International Center for Transplantation in Thalassemia and Sickle Cell Anemia, Mediterranean Institute of Hematology, Policlinico Tor Vergata, Rome, Italy.
Unità Operativa Complessa Internal Medicine and Hematology, Azienda Ospedaliera Ospedali Riuniti Marche Nord, Ospedale Santo Croce, Fano, Italy; and.
Blood Adv. 2018 Feb 13;2(3):263-270. doi: 10.1182/bloodadvances.2017012005.

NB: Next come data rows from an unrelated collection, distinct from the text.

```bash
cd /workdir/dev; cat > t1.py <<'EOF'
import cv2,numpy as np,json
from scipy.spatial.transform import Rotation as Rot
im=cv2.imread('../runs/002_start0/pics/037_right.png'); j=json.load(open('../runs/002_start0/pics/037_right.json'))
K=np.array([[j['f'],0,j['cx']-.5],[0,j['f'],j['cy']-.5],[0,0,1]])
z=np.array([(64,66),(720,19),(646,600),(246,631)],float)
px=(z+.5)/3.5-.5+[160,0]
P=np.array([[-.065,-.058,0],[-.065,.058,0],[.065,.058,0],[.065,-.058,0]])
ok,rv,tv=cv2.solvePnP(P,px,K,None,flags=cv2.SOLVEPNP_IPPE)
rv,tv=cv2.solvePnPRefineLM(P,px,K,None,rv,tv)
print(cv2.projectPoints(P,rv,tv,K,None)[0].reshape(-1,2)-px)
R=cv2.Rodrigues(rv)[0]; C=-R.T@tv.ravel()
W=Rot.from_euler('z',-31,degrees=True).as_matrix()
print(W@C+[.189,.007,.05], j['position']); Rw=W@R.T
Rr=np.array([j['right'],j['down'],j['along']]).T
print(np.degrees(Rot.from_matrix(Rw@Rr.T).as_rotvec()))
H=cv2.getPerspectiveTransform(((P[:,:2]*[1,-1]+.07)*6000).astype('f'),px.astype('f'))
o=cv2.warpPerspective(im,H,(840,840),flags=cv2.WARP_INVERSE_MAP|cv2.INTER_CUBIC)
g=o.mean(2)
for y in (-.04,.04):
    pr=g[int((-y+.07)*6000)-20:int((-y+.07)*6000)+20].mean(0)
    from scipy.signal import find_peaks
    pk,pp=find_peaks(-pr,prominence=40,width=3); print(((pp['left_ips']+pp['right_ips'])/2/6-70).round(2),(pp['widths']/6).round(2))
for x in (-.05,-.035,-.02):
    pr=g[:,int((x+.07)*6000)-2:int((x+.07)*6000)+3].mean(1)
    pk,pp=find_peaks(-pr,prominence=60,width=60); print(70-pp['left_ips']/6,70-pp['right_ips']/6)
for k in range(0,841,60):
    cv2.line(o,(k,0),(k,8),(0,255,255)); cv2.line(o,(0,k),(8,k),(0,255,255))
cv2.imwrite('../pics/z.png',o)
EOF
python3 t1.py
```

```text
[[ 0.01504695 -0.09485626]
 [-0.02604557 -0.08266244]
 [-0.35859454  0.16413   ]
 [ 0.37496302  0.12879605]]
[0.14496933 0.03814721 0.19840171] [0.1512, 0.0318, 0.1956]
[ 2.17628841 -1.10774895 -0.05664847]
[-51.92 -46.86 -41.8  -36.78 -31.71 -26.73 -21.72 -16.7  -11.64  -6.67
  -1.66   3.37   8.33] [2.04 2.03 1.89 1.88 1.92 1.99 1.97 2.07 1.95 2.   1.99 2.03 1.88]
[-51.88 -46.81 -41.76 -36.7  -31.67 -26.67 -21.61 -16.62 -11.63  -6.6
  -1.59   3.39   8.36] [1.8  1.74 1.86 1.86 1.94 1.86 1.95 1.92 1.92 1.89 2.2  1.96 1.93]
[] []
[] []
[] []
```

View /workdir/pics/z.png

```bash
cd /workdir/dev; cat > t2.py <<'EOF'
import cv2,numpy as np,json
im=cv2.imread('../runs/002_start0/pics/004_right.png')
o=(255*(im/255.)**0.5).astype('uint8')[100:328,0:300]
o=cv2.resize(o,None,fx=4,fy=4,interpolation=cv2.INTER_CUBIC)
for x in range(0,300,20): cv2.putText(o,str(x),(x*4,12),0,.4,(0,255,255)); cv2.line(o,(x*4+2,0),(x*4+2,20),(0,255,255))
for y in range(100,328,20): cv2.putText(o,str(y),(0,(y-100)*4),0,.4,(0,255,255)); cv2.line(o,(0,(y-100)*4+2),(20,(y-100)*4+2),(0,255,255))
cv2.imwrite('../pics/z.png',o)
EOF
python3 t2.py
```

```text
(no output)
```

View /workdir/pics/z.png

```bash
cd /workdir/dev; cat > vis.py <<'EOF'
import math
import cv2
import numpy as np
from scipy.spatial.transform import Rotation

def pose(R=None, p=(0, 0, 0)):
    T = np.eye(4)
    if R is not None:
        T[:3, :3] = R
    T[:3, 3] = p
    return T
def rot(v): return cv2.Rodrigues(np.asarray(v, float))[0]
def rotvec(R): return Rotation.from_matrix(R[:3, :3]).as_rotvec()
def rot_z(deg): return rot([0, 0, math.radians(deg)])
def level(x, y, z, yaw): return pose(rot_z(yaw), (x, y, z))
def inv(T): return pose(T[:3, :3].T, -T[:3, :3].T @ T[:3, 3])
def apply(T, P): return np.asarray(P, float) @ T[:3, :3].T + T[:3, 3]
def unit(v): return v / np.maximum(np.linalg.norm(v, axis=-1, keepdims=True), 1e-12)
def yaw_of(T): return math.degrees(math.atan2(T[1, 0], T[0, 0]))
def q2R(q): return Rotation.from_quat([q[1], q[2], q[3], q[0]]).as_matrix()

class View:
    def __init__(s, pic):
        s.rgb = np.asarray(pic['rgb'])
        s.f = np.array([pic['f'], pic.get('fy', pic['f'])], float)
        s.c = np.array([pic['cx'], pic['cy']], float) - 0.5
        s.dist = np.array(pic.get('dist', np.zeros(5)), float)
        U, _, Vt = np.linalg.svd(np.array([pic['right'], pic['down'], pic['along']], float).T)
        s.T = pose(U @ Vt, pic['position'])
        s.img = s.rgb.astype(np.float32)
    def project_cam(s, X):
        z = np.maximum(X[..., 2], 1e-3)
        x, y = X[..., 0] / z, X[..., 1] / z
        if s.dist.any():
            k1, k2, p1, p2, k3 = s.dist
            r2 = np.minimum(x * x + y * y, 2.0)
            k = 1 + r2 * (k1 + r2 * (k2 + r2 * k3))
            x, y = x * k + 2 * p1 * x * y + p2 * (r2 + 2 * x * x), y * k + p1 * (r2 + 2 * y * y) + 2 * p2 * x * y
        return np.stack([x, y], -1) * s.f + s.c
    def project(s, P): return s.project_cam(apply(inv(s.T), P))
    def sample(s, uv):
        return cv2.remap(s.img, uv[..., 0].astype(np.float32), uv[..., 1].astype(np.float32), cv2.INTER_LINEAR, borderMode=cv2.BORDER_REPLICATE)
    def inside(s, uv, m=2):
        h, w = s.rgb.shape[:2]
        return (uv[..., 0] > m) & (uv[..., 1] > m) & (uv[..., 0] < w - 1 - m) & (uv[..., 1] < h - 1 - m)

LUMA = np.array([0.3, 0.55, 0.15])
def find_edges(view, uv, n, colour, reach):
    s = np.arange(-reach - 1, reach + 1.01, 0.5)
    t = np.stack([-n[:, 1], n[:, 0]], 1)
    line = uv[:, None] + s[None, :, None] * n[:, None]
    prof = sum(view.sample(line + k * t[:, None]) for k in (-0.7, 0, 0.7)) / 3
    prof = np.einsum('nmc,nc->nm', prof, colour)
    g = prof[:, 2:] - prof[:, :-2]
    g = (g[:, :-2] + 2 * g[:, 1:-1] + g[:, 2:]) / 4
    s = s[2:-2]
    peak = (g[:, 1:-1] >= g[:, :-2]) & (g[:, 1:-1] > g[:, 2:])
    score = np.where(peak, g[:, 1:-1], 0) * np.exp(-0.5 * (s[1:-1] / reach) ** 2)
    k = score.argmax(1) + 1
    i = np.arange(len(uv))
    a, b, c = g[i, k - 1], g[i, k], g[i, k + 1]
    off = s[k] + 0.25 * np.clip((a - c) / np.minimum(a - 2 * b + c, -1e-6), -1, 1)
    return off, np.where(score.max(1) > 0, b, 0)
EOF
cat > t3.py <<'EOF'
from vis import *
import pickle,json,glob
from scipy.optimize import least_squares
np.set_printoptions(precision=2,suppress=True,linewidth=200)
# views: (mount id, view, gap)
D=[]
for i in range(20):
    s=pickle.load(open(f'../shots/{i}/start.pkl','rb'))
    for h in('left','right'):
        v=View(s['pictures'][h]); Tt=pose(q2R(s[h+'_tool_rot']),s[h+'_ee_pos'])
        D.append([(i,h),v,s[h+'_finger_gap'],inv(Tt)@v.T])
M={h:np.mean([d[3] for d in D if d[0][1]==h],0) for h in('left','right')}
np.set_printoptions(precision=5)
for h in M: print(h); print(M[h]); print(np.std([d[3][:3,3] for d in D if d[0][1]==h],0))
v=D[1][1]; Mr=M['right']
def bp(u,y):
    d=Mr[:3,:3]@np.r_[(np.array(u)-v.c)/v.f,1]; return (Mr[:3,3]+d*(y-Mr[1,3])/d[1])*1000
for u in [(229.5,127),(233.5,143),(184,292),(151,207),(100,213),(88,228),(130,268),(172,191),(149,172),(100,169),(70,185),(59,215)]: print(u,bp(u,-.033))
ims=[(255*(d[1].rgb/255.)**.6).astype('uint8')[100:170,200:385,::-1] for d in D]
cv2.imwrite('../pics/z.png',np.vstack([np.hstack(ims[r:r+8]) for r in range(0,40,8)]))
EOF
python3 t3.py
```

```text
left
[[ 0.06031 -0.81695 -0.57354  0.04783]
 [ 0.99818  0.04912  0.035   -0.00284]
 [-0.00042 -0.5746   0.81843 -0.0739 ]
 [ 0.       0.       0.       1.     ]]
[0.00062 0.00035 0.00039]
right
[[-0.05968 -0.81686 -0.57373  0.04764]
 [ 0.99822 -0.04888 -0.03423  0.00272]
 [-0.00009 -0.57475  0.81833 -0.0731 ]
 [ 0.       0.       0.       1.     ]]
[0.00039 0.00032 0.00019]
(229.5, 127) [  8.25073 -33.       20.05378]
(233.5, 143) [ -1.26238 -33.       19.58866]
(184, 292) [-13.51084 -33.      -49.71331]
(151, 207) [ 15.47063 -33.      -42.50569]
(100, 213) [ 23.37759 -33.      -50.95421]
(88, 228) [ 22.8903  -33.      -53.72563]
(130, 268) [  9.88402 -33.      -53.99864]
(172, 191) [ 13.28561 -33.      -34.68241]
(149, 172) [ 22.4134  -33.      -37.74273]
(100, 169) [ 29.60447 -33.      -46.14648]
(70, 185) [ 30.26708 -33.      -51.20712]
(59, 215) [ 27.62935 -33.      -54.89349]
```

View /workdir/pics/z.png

We examined outcomes of haploidentical hematopoietic cell transplantation (haplo-HCT) using T-cell receptor αβ (TCRαβ)/CD19-depleted grafts (TCR group, 14 patients) in children with hemoglobinopathies. Patients received a preparative regimen consisting of busulfan, thiotepa, cyclophosphamide, and antithymocyte globulin preceded by fludarabine, hydroxyurea, and azathioprine. The median follow-up among surviving patients was 3.9 years. The 5-year probabilities of overall survival (OS) and disease-free survival (DFS) were 84% and 69%, respectively. The incidence of graft failure was 14%. We compared outcomes to a historical group of 40 patients with hemoglobinopathies who received CD34-selected grafts (CD34 group). The median follow-up of surviving patients for the CD34 group was 7.5 years. The 5-year probabilities of OS and DFS were 78% and 39%, respectively. The CD34 group had a significantly higher incidence of graft failure (45%) than the TCR group (14%) ( = .048). The incidences of grades 2 to 4 acute graft-versus-host disease (GVHD) in the TCR and CD34 groups were 28% and 29%, respectively, and 21% and 10% ( = .1), respectively, for extensive chronic GVHD. Viral reactivation was common in both groups. The overall incidence of posttransplant lymphoproliferative disorders for the entire group was 16%. Among all patients, 5 developed autoimmune hemolytic anemia or thrombocytopenia, with the overall cumulative incidence of 11%. The 2 groups showed suboptimal CD4 recovery within the first 6 months of transplantation with no significant difference between groups. These data demonstrate that TCRαβ/CD19-depleted grafts are associated with a reduced incidence of graft failure, but delayed immune reconstitution and associated morbidity and mortality remain a significant challenge.
我们研究了采用 T 细胞受体 αβ(TCRαβ)/CD19 耗竭移植物(TCR 组,14 例)进行同种异体造血细胞移植(haplo-HCT)在患有血红蛋白病儿童中的结果。患者接受了包含白消安、噻替哌、环磷酰胺和抗胸腺细胞球蛋白的预处理方案,此前还接受了氟达拉滨、羟基脲和硫唑嘌呤。存活患者的中位随访时间为 3.9 年。5 年总生存率(OS)和无病生存率(DFS)分别为 84%和 69%。移植物失败的发生率为 14%。我们将结果与接受 CD34 选择移植物(CD34 组)的 40 例血红蛋白病患者的历史组进行了比较。CD34 组存活患者的中位随访时间为 7.5 年。5 年 OS 和 DFS 的概率分别为 78%和 39%。与 TCR 组(14%)相比,CD34 组的移植物失败发生率(45%)显著更高( =.048)。TCR 和 CD34 组 2 至 4 级急性移植物抗宿主病(GVHD)的发生率分别为 28%和 29%,广泛慢性 GVHD 的发生率分别为 21%和 10%( =.1)。两组均常见病毒再激活。整个组移植后淋巴增殖性疾病的总发生率为 16%。在所有患者中,有 5 例发生自身免疫性溶血性贫血或血小板减少症,总累积发生率为 11%。两组在移植后前 6 个月内 CD4 恢复均不理想,但两组之间无显著差异。这些数据表明,TCRαβ/CD19 耗竭移植物与降低移植物失败发生率相关,但延迟的免疫重建以及相关发病率和死亡率仍然是一个重大挑战。